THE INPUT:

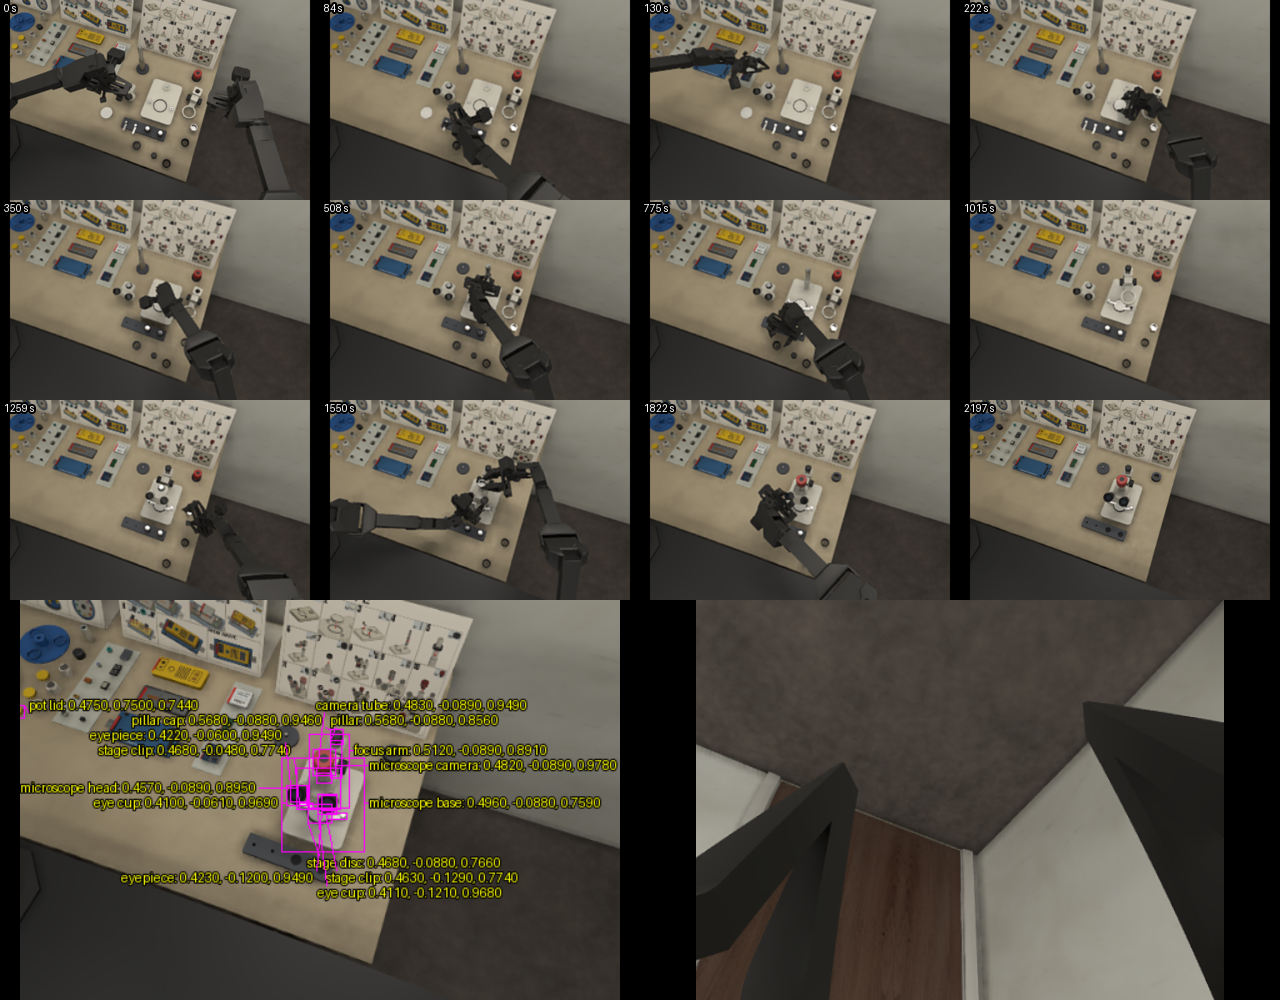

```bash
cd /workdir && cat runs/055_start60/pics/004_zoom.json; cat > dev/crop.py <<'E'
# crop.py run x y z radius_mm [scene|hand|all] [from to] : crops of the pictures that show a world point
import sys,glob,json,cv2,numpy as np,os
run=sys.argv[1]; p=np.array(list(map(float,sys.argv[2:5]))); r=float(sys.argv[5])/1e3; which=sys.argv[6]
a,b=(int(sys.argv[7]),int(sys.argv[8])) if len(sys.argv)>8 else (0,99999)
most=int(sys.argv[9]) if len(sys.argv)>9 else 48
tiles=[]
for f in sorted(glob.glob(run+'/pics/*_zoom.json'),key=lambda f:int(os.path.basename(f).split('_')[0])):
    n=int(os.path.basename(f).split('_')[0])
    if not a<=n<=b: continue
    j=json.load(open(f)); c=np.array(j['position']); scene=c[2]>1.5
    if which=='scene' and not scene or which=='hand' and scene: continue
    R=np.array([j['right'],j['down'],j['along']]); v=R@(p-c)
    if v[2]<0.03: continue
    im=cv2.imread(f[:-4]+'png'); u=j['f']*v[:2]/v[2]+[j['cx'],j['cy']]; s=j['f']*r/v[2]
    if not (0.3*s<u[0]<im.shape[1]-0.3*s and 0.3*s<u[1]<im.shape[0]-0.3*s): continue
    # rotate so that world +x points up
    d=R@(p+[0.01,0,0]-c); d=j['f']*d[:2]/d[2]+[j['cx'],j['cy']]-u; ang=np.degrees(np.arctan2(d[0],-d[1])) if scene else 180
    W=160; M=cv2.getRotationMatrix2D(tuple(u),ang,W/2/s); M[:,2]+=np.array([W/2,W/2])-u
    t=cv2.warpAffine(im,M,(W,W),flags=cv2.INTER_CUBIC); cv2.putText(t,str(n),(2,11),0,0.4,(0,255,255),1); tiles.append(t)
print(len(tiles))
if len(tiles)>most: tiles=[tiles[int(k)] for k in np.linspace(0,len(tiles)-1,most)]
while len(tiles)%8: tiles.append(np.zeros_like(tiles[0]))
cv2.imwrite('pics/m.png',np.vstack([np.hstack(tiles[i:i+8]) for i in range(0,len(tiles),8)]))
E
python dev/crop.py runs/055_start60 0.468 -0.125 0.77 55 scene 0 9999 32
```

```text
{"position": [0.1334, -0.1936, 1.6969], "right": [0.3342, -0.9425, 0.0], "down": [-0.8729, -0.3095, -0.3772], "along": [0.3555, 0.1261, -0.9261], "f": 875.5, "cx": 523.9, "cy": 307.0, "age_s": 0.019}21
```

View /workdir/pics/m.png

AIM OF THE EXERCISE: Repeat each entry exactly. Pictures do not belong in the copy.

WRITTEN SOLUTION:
```bash
cd /workdir && cat runs/055_start60/pics/004_zoom.json; cat > dev/crop.py <<'E'
# crop.py run x y z radius_mm [scene|hand|all] [from to] : crops of the pictures that show a world point
import sys,glob,json,cv2,numpy as np,os
run=sys.argv[1]; p=np.array(list(map(float,sys.argv[2:5]))); r=float(sys.argv[5])/1e3; which=sys.argv[6]
a,b=(int(sys.argv[7]),int(sys.argv[8])) if len(sys.argv)>8 else (0,99999)
most=int(sys.argv[9]) if len(sys.argv)>9 else 48
tiles=[]
for f in sorted(glob.glob(run+'/pics/*_zoom.json'),key=lambda f:int(os.path.basename(f).split('_')[0])):
    n=int(os.path.basename(f).split('_')[0])
    if not a<=n<=b: continue
    j=json.load(open(f)); c=np.array(j['position']); scene=c[2]>1.5
    if which=='scene' and not scene or which=='hand' and scene: continue
    R=np.array([j['right'],j['down'],j['along']]); v=R@(p-c)
    if v[2]<0.03: continue
    im=cv2.imread(f[:-4]+'png'); u=j['f']*v[:2]/v[2]+[j['cx'],j['cy']]; s=j['f']*r/v[2]
    if not (0.3*s<u[0]<im.shape[1]-0.3*s and 0.3*s<u[1]<im.shape[0]-0.3*s): continue
    # rotate so that world +x points up
    d=R@(p+[0.01,0,0]-c); d=j['f']*d[:2]/d[2]+[j['cx'],j['cy']]-u; ang=np.degrees(np.arctan2(d[0],-d[1])) if scene else 180
    W=160; M=cv2.getRotationMatrix2D(tuple(u),ang,W/2/s); M[:,2]+=np.array([W/2,W/2])-u
    t=cv2.warpAffine(im,M,(W,W),flags=cv2.INTER_CUBIC); cv2.putText(t,str(n),(2,11),0,0.4,(0,255,255),1); tiles.append(t)
print(len(tiles))
if len(tiles)>most: tiles=[tiles[int(k)] for k in np.linspace(0,len(tiles)-1,most)]
while len(tiles)%8: tiles.append(np.zeros_like(tiles[0]))
cv2.imwrite('pics/m.png',np.vstack([np.hstack(tiles[i:i+8]) for i in range(0,len(tiles),8)]))
E
python dev/crop.py runs/055_start60 0.468 -0.125 0.77 55 scene 0 9999 32
```

```text
{"position": [0.1334, -0.1936, 1.6969], "right": [0.3342, -0.9425, 0.0], "down": [-0.8729, -0.3095, -0.3772], "along": [0.3555, 0.1261, -0.9261], "f": 875.5, "cx": 523.9, "cy": 307.0, "age_s": 0.019}21
```

View /workdir/pics/m.png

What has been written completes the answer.